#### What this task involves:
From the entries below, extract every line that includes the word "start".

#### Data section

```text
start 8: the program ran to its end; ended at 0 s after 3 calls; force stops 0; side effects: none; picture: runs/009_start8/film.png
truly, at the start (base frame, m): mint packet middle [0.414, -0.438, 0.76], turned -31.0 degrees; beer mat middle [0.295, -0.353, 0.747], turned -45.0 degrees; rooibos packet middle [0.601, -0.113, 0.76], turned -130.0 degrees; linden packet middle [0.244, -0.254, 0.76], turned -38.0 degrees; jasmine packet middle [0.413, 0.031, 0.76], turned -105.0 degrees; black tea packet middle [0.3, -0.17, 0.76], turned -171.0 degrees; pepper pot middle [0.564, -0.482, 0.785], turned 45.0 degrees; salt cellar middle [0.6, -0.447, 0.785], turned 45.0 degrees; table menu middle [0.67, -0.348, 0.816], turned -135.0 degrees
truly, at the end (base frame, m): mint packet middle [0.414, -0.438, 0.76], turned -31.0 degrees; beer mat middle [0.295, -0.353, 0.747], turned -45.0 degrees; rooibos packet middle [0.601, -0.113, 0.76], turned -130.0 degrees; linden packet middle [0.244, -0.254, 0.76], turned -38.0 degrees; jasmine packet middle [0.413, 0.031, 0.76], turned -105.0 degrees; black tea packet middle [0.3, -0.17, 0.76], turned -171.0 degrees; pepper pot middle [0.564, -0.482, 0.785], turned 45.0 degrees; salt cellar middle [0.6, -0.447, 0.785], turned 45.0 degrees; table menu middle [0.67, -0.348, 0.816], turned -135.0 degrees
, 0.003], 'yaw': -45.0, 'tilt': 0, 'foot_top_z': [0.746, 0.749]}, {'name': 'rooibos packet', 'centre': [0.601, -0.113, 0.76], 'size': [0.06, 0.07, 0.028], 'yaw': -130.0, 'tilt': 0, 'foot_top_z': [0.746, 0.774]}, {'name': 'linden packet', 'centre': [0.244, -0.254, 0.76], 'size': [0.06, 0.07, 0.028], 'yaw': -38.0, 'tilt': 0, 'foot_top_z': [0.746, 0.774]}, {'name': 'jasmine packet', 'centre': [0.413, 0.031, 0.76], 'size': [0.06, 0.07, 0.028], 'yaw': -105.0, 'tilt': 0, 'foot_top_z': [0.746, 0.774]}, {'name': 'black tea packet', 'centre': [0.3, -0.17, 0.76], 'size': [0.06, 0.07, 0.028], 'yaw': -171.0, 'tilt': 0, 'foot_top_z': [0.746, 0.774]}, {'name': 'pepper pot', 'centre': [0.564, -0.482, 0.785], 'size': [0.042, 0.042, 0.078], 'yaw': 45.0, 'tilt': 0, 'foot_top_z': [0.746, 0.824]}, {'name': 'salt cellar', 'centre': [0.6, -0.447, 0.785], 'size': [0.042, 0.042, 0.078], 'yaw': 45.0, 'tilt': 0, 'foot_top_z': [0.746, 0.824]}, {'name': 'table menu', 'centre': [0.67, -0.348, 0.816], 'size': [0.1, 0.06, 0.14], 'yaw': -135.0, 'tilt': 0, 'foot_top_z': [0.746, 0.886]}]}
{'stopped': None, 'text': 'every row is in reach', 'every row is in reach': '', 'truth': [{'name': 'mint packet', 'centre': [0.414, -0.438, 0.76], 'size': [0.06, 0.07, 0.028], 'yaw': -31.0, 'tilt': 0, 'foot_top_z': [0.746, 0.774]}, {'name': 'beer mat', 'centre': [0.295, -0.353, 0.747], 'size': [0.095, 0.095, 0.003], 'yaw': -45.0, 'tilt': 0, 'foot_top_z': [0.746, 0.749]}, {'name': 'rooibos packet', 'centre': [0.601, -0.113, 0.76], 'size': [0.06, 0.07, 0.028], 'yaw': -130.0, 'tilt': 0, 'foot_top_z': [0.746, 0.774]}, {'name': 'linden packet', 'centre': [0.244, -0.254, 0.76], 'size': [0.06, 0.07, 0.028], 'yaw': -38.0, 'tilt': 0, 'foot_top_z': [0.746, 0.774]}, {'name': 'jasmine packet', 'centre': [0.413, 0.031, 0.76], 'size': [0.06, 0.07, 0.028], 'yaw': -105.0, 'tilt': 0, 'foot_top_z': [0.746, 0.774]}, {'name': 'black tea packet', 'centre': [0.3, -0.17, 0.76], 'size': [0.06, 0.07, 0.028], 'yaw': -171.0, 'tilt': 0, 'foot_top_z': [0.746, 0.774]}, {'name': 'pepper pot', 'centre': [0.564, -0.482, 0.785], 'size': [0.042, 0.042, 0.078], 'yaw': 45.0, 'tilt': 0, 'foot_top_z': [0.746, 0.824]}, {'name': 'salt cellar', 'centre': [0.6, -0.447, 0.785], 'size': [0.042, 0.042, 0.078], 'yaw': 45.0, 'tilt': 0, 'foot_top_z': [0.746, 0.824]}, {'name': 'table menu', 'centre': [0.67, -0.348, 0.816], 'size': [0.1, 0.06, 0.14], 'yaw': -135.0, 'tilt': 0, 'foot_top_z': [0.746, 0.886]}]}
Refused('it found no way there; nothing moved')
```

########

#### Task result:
start 8: the program ran to its end; ended at 0 s after 3 calls; force stops 0; side effects: none; picture: runs/009_start8/film.png
truly, at the start (base frame, m): mint packet middle [0.414, -0.438, 0.76], turned -31.0 degrees; beer mat middle [0.295, -0.353, 0.747], turned -45.0 degrees; rooibos packet middle [0.601, -0.113, 0.76], turned -130.0 degrees; linden packet middle [0.244, -0.254, 0.76], turned -38.0 degrees; jasmine packet middle [0.413, 0.031, 0.76], turned -105.0 degrees; black tea packet middle [0.3, -0.17, 0.76], turned -171.0 degrees; pepper pot middle [0.564, -0.482, 0.785], turned 45.0 degrees; salt cellar middle [0.6, -0.447, 0.785], turned 45.0 degrees; table menu middle [0.67, -0.348, 0.816], turned -135.0 degrees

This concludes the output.